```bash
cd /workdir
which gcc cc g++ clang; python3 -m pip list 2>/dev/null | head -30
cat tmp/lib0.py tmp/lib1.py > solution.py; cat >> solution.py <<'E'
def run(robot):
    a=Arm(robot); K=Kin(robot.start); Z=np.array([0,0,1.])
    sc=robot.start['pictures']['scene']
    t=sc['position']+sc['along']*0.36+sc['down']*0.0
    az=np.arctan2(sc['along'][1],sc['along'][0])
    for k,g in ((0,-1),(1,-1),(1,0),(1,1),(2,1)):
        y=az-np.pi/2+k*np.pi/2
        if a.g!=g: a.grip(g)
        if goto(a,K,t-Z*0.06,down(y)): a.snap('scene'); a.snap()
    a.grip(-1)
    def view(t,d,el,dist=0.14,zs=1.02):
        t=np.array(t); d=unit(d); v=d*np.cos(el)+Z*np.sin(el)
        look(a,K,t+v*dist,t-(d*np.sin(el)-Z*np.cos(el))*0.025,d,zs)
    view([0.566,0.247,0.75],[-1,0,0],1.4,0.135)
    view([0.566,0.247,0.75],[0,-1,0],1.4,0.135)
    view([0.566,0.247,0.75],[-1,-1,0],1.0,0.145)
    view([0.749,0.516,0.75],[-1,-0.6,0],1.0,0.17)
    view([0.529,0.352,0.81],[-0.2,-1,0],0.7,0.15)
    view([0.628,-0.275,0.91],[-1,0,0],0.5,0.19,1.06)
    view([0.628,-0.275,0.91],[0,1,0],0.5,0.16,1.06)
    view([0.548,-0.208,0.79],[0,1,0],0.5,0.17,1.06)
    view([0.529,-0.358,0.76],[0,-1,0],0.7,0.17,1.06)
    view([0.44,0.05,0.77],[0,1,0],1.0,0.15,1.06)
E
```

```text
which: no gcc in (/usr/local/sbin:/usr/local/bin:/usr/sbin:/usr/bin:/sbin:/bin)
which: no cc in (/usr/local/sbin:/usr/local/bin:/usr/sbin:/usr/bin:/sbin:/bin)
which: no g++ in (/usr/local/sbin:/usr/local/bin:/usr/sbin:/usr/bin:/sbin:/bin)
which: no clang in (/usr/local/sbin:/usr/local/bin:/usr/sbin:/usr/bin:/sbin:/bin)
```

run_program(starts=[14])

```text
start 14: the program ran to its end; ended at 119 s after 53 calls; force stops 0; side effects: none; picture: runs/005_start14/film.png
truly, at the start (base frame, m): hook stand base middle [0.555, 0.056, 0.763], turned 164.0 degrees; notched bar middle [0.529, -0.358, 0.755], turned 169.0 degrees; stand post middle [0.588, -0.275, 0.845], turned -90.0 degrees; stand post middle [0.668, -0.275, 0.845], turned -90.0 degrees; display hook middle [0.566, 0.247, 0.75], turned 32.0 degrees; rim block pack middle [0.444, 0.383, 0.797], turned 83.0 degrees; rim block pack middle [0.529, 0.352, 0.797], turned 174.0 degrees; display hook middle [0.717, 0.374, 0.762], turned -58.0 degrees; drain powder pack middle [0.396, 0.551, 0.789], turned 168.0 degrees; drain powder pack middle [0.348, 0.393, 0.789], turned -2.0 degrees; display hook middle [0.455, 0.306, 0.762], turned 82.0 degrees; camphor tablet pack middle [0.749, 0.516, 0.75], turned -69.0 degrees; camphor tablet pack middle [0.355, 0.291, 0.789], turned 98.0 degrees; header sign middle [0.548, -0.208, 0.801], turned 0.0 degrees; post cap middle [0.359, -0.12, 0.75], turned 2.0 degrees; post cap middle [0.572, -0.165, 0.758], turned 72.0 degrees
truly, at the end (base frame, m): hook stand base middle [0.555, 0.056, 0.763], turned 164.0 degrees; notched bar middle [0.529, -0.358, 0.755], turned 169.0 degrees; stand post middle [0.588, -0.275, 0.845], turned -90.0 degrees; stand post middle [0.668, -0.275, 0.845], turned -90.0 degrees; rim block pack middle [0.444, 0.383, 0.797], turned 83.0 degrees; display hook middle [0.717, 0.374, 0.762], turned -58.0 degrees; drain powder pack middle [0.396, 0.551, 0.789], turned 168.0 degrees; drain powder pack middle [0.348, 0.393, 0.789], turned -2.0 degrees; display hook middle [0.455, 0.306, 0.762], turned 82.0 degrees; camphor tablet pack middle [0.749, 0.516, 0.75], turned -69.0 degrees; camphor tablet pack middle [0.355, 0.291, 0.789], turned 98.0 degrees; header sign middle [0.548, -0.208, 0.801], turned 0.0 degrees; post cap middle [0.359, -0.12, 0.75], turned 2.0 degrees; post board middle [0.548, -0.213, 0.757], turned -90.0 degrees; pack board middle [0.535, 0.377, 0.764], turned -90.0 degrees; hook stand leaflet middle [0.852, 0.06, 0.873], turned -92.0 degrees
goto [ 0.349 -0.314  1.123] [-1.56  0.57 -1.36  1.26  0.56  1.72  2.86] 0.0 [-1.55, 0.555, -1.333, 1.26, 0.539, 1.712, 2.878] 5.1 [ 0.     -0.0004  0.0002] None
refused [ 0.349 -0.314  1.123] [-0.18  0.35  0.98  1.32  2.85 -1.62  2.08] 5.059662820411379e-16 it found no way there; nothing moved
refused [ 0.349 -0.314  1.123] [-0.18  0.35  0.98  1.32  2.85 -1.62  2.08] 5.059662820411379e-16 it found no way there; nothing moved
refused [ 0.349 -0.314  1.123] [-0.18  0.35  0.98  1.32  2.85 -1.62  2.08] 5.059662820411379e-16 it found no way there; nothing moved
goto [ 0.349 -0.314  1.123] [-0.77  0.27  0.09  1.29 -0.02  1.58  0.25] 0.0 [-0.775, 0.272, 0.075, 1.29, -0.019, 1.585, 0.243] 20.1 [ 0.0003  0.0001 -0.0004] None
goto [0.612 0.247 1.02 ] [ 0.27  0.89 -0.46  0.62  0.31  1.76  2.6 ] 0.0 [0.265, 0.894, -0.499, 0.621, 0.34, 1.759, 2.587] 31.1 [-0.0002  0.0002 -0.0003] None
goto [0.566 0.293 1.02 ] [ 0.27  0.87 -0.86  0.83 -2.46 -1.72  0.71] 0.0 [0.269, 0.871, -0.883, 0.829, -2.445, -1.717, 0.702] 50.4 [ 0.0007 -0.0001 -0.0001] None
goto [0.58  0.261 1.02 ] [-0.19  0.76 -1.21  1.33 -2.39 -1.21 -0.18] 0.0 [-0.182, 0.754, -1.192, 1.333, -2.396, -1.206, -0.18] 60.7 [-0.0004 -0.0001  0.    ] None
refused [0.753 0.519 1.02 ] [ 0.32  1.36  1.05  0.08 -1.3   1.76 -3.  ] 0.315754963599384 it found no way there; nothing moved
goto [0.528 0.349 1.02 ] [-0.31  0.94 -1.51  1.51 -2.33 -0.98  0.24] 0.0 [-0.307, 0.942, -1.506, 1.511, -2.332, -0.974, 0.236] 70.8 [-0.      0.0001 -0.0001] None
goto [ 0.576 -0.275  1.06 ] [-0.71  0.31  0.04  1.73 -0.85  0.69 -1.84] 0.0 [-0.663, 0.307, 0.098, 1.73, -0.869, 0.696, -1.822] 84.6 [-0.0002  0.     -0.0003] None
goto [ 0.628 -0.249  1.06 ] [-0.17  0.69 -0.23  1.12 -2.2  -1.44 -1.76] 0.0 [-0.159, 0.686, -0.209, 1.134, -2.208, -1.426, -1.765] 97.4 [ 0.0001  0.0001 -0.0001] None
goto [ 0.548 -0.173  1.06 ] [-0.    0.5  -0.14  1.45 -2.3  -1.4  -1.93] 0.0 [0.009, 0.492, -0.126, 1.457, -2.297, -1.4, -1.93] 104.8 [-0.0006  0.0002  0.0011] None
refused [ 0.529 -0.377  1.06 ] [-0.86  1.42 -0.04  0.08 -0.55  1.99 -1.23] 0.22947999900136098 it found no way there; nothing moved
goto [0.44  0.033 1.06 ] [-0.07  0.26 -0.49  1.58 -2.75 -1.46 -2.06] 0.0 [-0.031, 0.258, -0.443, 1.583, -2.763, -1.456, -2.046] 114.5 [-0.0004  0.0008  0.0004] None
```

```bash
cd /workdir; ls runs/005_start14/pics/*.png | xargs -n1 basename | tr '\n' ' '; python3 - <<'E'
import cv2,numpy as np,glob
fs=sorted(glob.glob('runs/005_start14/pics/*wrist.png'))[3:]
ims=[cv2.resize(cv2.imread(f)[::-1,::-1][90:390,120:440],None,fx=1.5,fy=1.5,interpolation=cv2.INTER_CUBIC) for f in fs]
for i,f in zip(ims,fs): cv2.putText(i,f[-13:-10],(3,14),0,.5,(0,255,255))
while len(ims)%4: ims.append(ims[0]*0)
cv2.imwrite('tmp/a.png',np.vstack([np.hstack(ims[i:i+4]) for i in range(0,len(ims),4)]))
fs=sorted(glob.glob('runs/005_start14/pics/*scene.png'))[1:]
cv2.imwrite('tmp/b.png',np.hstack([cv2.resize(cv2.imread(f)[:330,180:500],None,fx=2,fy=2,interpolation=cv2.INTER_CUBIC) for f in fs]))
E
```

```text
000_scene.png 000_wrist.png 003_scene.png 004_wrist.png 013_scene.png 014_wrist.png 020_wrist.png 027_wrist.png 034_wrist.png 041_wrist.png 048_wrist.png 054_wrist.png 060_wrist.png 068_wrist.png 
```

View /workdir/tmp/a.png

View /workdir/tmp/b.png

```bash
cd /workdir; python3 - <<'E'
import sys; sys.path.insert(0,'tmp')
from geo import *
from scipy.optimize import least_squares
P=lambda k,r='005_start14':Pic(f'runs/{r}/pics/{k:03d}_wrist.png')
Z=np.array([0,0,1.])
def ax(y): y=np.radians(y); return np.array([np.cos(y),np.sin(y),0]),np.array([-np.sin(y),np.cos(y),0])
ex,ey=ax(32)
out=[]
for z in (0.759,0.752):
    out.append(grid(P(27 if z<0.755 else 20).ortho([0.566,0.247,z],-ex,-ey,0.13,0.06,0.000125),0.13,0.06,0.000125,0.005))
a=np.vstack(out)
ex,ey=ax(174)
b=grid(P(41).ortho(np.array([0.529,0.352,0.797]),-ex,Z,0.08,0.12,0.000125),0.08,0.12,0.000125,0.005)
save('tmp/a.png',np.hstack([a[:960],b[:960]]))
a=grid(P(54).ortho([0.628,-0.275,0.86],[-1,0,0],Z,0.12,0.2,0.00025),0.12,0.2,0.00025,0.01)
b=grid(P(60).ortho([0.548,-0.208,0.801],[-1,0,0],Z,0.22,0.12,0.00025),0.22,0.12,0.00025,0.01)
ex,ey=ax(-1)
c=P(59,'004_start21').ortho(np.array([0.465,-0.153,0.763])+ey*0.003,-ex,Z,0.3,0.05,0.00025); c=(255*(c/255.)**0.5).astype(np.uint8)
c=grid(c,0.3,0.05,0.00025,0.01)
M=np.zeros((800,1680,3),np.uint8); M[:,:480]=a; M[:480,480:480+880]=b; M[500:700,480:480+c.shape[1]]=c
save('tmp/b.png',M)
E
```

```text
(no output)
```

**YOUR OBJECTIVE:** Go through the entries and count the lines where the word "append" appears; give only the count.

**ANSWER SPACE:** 2